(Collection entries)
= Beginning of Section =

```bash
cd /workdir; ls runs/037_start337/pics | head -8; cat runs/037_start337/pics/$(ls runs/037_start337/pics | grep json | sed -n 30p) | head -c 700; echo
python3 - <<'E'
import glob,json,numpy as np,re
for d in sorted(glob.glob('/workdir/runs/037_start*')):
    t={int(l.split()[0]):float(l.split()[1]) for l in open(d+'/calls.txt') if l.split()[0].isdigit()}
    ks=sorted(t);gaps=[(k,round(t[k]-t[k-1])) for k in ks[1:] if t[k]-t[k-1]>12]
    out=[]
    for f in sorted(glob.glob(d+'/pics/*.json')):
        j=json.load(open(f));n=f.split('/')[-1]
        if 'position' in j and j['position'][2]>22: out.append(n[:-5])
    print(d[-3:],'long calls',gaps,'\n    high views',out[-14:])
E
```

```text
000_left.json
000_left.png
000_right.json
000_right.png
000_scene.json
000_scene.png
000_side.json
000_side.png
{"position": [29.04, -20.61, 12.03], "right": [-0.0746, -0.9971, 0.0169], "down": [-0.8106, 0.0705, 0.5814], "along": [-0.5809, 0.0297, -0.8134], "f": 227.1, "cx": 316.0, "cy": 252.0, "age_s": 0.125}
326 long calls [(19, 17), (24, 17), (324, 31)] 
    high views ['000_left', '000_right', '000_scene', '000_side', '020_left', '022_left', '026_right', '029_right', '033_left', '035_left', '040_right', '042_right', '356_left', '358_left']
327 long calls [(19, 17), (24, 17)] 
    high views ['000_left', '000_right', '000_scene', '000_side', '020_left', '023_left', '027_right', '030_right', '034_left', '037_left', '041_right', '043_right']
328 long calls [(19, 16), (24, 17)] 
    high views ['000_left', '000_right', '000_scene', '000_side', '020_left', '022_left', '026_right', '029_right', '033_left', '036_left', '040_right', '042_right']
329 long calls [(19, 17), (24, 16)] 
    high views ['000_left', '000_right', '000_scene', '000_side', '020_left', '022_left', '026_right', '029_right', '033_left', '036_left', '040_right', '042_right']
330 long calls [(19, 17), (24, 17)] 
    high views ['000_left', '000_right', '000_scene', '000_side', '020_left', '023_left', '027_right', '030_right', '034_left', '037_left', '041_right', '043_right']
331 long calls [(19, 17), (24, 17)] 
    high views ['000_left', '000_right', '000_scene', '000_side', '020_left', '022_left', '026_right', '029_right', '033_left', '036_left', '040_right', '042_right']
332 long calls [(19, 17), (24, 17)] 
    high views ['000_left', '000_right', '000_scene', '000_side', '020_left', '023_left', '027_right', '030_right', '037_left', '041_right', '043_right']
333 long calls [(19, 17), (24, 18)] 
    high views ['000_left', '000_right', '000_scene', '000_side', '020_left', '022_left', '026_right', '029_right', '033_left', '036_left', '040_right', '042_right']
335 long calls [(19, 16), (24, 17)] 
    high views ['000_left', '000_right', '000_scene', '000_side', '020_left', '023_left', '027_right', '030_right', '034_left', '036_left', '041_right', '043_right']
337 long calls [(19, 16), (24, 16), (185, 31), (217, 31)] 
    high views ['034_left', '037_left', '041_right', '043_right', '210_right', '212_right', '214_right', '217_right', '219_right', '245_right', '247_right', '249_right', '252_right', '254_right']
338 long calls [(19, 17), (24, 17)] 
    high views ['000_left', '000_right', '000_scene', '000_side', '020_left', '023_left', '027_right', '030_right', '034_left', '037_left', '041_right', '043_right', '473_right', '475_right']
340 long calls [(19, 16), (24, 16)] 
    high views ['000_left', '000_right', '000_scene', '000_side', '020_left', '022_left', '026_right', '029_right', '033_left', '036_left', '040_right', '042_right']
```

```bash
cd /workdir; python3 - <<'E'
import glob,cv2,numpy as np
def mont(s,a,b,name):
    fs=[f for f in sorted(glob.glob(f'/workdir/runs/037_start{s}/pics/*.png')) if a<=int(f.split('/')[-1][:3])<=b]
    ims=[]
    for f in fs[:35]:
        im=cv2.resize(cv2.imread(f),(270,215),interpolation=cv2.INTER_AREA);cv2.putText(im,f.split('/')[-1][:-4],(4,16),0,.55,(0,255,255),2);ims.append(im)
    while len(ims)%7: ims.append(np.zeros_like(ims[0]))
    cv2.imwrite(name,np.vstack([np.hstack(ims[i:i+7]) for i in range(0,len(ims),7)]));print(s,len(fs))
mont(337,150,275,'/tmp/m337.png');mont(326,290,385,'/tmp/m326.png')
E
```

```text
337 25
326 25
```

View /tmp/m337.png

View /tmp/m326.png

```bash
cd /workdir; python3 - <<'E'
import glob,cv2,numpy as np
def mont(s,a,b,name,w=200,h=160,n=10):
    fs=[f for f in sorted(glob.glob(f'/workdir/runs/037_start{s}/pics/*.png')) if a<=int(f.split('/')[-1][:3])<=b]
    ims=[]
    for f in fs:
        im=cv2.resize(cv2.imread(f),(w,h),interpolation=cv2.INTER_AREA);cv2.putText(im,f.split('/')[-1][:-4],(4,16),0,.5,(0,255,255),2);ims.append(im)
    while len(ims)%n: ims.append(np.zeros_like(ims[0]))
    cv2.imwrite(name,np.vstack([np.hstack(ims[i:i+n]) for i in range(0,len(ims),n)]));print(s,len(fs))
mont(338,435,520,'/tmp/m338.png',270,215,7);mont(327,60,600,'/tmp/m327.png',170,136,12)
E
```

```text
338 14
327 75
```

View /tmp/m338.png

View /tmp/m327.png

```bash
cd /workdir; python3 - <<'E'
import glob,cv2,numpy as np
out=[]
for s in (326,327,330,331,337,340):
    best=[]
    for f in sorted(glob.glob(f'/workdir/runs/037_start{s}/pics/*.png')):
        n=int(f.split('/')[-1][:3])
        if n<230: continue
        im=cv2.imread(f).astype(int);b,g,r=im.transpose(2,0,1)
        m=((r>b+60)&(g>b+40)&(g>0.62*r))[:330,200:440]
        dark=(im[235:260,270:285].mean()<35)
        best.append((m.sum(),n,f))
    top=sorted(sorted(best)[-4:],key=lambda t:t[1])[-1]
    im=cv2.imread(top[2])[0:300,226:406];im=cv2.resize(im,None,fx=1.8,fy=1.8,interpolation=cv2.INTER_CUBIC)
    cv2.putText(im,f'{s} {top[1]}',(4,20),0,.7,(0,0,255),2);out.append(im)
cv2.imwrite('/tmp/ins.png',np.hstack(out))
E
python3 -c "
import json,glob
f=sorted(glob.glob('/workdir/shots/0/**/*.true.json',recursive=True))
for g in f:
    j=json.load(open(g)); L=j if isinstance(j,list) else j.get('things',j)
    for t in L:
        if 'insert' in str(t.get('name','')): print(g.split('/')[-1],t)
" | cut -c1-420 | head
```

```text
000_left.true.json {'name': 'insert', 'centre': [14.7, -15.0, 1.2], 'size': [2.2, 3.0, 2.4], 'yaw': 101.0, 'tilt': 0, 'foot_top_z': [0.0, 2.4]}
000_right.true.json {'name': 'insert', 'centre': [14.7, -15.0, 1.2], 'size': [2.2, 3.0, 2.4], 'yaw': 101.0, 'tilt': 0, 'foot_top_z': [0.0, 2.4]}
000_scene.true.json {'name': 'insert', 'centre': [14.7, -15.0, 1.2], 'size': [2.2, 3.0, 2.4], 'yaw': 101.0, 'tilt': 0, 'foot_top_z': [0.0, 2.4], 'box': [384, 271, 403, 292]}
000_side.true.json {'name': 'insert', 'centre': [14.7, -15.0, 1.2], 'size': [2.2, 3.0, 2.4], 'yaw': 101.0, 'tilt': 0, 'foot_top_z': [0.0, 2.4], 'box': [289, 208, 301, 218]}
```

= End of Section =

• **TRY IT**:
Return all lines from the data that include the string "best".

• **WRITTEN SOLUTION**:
    best=[]
        best.append((m.sum(),n,f))
    top=sorted(sorted(best)[-4:],key=lambda t:t[1])[-1]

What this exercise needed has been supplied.